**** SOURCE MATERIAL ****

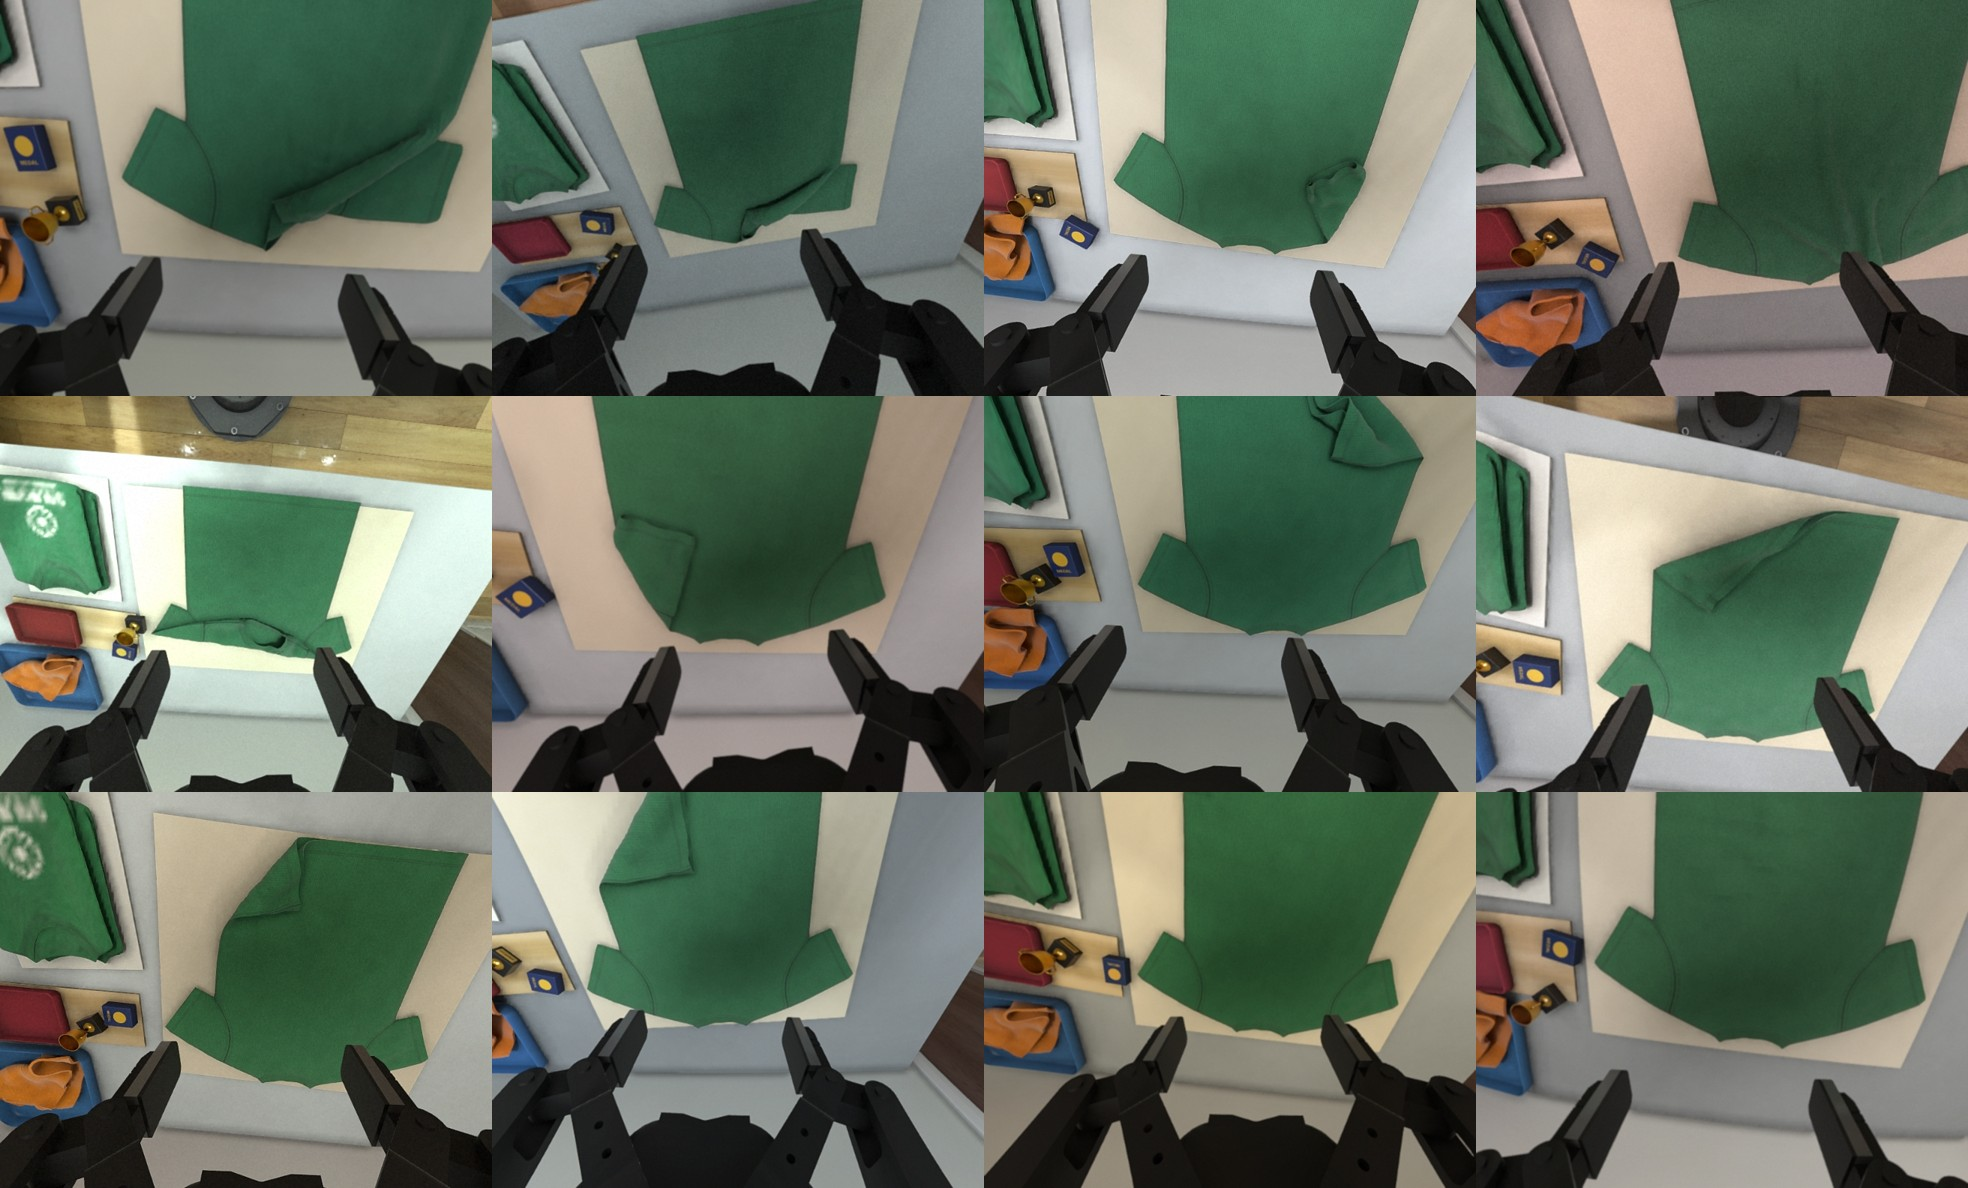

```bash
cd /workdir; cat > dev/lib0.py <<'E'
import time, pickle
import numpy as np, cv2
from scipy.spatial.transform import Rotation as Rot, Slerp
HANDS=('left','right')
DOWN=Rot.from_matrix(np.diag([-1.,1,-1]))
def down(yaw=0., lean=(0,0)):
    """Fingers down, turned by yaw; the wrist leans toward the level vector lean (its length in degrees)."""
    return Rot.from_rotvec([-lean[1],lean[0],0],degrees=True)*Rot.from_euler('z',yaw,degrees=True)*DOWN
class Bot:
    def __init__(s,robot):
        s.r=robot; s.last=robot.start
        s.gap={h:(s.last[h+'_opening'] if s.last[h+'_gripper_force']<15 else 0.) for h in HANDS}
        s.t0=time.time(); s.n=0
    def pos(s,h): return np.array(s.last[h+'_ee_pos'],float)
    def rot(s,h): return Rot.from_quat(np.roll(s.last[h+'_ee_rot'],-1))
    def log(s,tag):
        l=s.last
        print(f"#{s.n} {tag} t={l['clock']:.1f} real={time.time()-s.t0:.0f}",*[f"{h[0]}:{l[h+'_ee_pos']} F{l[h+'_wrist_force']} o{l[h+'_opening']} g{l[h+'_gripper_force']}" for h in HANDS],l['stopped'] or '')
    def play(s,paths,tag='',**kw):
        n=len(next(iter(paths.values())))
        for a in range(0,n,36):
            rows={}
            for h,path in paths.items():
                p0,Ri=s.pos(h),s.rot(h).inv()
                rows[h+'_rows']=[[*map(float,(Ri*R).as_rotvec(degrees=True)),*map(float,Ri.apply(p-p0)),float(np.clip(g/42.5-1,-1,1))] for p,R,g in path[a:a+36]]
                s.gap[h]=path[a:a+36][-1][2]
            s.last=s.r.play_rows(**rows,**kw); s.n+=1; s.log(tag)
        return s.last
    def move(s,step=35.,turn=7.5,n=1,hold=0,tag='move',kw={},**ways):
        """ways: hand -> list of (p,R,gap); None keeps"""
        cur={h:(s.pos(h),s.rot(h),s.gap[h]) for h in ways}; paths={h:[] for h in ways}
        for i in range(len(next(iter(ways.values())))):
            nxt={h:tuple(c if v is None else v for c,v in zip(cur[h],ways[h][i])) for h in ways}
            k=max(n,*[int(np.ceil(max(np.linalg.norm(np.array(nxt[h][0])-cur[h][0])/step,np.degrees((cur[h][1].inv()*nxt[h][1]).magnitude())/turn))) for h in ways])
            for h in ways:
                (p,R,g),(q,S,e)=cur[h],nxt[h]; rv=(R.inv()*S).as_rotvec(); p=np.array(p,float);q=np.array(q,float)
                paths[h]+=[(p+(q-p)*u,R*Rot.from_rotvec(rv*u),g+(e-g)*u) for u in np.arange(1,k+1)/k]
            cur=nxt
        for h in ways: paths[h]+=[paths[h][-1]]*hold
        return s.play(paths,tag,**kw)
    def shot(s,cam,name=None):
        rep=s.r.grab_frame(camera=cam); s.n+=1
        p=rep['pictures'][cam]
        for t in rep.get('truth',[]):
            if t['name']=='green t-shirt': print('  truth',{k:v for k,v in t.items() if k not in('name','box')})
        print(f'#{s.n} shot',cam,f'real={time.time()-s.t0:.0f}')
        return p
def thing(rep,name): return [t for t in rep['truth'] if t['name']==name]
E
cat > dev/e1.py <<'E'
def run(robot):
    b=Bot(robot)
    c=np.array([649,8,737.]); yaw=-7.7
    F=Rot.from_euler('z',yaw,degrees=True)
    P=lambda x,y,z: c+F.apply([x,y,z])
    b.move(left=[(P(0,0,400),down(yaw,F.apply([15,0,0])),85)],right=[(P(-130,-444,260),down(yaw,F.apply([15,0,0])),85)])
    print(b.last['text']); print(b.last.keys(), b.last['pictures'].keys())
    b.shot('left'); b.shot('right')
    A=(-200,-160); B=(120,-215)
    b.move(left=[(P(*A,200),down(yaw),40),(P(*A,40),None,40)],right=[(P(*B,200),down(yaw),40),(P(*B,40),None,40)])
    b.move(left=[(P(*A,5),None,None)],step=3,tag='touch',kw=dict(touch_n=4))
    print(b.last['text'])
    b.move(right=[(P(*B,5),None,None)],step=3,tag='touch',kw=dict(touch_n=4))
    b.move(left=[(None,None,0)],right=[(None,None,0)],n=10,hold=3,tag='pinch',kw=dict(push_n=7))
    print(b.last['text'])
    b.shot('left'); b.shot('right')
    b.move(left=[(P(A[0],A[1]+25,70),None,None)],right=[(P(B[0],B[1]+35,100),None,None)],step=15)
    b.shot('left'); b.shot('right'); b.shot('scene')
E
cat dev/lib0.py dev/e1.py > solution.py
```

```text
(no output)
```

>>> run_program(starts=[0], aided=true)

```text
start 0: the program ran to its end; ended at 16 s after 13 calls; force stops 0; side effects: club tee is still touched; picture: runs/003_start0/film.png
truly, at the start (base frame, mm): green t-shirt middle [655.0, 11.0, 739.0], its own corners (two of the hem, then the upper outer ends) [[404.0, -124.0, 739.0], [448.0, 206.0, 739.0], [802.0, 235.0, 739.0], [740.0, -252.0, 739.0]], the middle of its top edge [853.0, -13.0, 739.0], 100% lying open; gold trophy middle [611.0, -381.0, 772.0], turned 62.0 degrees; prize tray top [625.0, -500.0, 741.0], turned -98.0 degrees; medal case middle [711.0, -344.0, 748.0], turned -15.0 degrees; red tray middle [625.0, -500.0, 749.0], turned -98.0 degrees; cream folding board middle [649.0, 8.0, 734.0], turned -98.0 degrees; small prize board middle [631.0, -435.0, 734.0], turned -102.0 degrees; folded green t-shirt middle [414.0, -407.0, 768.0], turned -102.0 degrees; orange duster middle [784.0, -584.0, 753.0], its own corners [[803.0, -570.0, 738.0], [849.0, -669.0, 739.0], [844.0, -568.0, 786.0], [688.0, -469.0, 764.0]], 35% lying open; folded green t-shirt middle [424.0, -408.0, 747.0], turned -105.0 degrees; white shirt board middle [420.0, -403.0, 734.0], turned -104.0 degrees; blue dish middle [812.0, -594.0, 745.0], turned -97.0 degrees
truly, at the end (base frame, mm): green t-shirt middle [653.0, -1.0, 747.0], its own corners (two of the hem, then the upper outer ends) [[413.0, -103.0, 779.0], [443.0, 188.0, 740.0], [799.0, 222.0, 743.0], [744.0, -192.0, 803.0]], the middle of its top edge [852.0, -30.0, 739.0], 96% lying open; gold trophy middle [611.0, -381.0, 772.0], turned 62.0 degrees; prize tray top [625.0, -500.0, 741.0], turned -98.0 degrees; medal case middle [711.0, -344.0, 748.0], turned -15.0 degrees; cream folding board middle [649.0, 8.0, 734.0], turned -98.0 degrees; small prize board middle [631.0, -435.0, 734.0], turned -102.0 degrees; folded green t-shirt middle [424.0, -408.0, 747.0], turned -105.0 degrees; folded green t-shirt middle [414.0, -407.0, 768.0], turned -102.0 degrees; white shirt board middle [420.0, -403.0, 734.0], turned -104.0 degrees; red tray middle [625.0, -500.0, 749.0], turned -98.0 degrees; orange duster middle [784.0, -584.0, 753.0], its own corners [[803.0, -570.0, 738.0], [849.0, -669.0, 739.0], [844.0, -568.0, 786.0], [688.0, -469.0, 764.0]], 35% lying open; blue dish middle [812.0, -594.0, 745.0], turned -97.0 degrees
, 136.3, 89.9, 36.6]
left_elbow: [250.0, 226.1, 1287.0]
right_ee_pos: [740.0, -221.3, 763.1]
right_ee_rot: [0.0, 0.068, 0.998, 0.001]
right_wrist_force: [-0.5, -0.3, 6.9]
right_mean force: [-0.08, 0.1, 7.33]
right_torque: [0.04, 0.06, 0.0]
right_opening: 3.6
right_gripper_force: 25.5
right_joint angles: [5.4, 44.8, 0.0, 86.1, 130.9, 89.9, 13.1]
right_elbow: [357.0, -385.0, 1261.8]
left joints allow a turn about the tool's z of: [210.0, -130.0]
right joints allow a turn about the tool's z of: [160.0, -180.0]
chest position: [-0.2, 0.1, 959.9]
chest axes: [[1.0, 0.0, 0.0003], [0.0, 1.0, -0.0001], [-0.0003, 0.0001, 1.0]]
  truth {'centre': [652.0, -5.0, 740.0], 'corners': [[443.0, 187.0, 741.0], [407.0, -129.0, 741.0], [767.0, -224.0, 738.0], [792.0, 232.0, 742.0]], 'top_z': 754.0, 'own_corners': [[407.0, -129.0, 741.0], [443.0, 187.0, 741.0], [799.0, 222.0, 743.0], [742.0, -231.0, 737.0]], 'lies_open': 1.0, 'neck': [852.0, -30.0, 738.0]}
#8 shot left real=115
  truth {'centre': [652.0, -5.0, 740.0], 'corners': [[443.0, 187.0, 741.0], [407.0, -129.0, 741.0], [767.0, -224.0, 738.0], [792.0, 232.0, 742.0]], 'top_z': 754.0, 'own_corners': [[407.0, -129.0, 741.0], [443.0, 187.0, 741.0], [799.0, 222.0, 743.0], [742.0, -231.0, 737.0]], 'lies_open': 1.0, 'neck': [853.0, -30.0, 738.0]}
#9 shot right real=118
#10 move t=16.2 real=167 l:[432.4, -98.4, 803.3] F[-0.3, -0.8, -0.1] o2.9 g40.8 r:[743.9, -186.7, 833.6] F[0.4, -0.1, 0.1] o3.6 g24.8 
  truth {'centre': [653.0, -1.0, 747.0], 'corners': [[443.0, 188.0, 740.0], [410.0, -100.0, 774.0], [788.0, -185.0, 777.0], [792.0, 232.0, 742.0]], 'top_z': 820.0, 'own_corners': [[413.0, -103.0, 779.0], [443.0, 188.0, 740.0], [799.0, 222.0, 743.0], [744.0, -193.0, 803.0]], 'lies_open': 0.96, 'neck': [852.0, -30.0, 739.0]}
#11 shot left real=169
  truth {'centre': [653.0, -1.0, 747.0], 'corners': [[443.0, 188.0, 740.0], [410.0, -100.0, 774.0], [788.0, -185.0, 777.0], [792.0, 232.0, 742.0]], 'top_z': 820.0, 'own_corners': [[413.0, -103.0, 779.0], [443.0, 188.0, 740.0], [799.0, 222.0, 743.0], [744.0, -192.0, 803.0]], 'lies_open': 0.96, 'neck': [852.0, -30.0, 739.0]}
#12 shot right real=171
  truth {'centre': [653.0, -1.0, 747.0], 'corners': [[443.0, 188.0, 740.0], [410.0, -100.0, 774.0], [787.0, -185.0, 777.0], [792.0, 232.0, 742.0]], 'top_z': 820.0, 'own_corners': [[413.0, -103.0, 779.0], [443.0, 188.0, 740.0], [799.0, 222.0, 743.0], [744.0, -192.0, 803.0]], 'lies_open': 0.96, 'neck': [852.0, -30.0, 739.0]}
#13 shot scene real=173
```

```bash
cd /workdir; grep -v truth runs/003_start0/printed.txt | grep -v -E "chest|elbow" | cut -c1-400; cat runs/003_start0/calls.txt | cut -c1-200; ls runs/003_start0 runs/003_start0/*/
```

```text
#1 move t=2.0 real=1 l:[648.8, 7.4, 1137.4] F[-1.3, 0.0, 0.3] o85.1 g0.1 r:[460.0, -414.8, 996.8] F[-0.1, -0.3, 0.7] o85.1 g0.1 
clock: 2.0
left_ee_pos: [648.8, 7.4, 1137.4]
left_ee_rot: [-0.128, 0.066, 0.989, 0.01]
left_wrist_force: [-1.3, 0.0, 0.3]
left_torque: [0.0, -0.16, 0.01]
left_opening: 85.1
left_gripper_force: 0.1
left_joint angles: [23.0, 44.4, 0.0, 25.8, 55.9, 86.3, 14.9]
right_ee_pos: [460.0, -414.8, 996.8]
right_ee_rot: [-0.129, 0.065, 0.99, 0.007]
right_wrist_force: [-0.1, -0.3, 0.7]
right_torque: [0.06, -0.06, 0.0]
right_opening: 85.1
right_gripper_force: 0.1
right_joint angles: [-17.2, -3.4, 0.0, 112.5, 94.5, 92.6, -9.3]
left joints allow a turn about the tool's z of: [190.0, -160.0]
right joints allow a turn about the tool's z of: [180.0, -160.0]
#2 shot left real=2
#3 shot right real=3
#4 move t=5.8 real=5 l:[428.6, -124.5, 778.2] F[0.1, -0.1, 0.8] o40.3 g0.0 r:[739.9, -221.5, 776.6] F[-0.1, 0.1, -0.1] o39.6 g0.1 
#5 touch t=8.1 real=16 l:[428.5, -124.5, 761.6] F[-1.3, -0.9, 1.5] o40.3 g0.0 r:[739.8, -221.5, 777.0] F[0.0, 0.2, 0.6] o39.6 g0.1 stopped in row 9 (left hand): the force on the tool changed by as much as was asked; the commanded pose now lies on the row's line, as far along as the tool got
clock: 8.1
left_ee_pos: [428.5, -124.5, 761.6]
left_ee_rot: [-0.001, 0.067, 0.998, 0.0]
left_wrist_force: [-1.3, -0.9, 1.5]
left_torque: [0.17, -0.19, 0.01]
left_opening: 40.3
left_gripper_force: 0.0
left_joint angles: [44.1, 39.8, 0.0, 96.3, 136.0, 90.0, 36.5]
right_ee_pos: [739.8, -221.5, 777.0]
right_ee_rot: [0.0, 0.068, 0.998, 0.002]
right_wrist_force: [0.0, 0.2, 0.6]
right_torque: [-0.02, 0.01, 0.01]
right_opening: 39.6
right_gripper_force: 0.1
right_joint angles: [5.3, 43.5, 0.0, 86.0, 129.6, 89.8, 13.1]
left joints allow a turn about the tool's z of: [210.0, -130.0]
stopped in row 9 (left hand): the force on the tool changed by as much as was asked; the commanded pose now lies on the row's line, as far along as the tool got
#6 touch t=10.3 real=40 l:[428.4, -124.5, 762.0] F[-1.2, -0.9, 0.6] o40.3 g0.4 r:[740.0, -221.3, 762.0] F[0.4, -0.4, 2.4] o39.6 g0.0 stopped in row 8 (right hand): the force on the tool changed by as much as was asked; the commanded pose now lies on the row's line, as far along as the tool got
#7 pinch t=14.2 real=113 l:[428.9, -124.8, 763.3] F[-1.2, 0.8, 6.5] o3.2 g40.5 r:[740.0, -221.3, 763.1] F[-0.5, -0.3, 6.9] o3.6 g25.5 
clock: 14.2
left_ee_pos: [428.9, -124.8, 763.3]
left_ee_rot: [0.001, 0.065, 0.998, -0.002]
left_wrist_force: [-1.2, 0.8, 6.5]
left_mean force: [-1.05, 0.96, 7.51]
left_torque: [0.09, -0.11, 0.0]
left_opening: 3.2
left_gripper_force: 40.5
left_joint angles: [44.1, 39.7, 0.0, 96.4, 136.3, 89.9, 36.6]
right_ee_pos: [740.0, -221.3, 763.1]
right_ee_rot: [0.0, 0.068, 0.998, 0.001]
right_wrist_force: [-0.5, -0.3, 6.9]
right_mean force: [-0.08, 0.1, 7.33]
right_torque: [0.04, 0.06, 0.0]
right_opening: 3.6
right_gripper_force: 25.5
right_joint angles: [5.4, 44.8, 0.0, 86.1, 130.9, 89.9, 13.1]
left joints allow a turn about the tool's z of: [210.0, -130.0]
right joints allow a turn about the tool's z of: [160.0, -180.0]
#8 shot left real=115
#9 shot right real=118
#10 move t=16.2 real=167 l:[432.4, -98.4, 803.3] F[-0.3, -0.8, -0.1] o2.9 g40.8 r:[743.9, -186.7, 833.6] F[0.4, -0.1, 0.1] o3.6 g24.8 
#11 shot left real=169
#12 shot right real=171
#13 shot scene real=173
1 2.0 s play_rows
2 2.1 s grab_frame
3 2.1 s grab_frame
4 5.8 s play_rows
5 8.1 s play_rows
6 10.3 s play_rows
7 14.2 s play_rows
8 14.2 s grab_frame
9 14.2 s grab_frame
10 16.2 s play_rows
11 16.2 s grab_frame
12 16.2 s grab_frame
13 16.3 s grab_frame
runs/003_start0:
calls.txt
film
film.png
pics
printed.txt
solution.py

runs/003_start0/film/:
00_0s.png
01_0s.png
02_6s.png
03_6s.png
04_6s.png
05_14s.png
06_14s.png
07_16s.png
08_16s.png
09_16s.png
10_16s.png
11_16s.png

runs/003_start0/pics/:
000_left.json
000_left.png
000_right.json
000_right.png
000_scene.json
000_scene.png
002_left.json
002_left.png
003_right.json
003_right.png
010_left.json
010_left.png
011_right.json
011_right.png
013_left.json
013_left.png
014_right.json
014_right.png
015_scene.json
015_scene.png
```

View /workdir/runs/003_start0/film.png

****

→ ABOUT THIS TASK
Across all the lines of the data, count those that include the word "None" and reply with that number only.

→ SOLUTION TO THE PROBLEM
8